Production des Elèves - Archives
Bicentenaire de grâces en S1G
Un bicentenaire de grâces qui embrasse l’avenir avec espérance

Le sentiment d’appartenance à la Sainte Famille est bien ancré dans le cœur de nos élèves. C’est ce dont les Secondes ont fait preuve lors d’un concours auquel ils ont participé le 26 octobre. Leurs propos sont touchants, spontanés, convaincants et vont droit au cœur. Comme il est agréable de les entendre faire part de leur reconnaissance et de leur fierté d’être élève de la Sainte Famille Française. Très impliqués et fervents défenseurs des valeurs inculquées au collège, ils ont relevé le défi haut la main et nous ont procuré un moment d’une émotion partagée.

Layal KHALIL

 
Un bicentenaire de grâces qui embrasse l’avenir avec espérance

La Sainte Famille a toujours été un excellent collège qui a non seulement apporté aux élèves le savoir, mais aussi leur a appris à développer leurs relations à eux-mêmes, à leur corps, aux autres et à Dieu, en plus de plusieurs vertus dont la franchise, la pureté, le dévouement et le courage.

Elle nous a appris l’humilité, qui nous garde dans la vérité, et nous libère de la vanité et de l’orgueil qui nous font couler dans l’illusion et l’ignorance de soi.

Une autre vertu chrétienne importante est la charité, qui est l’amour du prochain et la bienfaisance, loin de la dureté et de l’égoïsme.

« Vivre la charité signifie ne pas chercher son propre intérêt, mais porter le fardeau des plus faibles et des plus pauvres », comme l’explique le Pape François. La Sainte Famille nous a en effet appris la charité à travers de nombreuses activités humanitaires, surtout envers les pauvres, ce qui a développé en nous le sentiment de bonté, de sensibilité et de compassion envers autrui.

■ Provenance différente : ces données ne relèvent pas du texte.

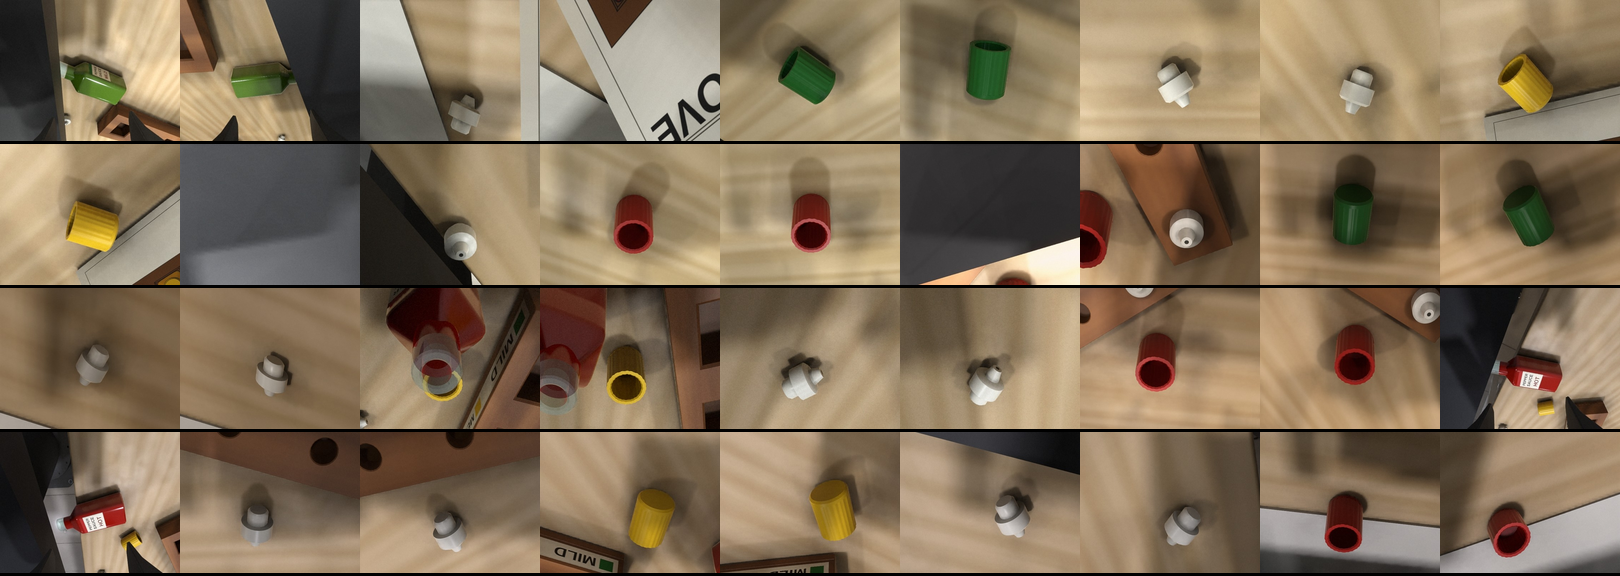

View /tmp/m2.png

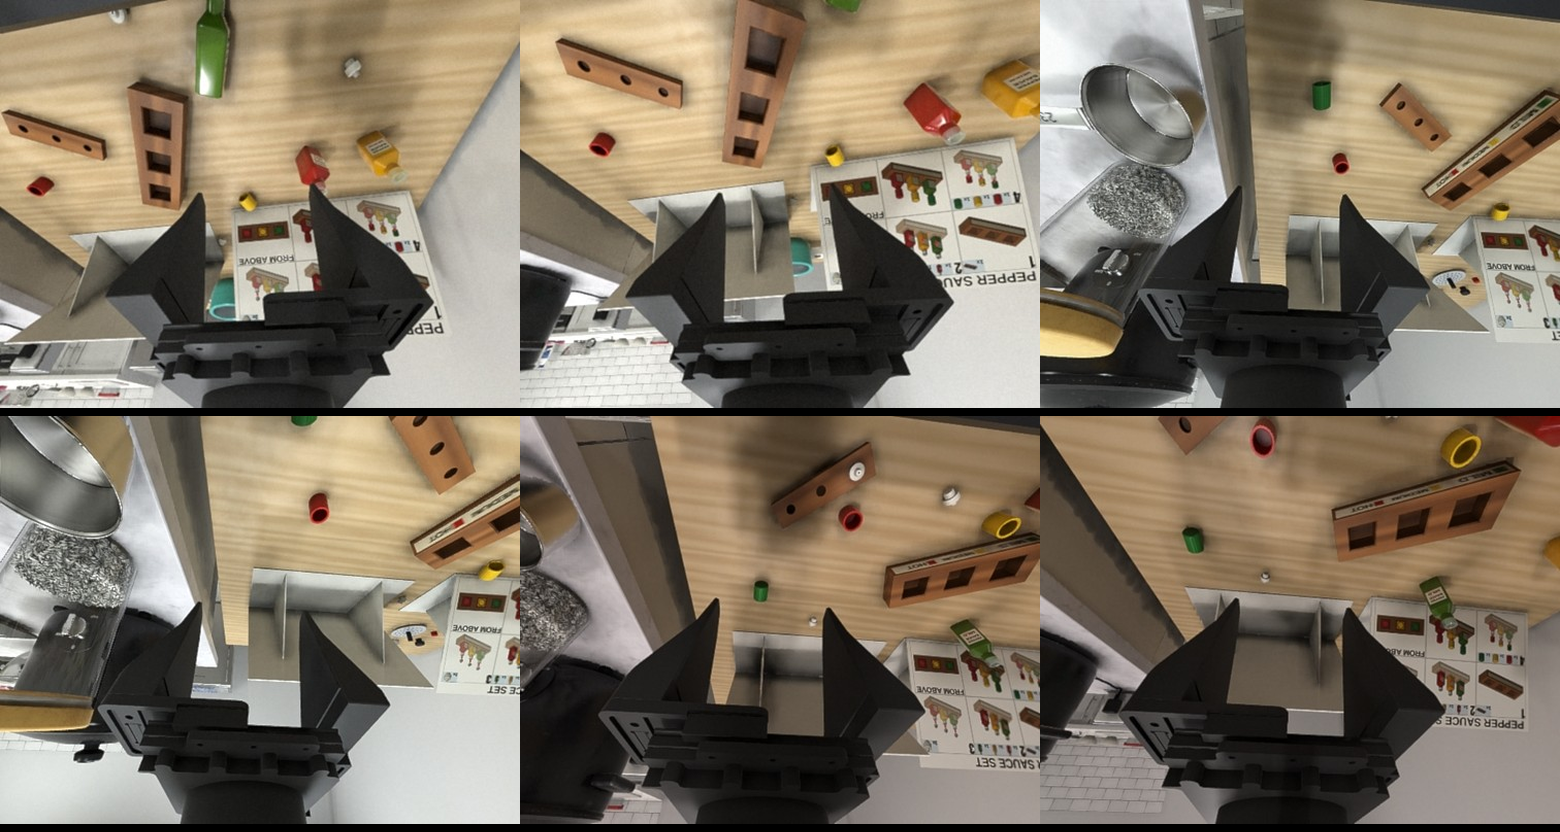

Il ne faut pas oublier la simplicité, qui nous permet de voir et vivre naturellement, sans complications. La simplicité se reflète dans la pureté du cœur et dans la transparence du regard. La simplicité fait la beauté. Cela nous pousse à désirer peu et à trouver la joie dans le peu. Voilà ce que nous enseigne la Sainte Famille, nous permettant de nous frayer un chemin prometteur dans la vie, en balayant sur notre passage les sources de l’arrogance et de la malice.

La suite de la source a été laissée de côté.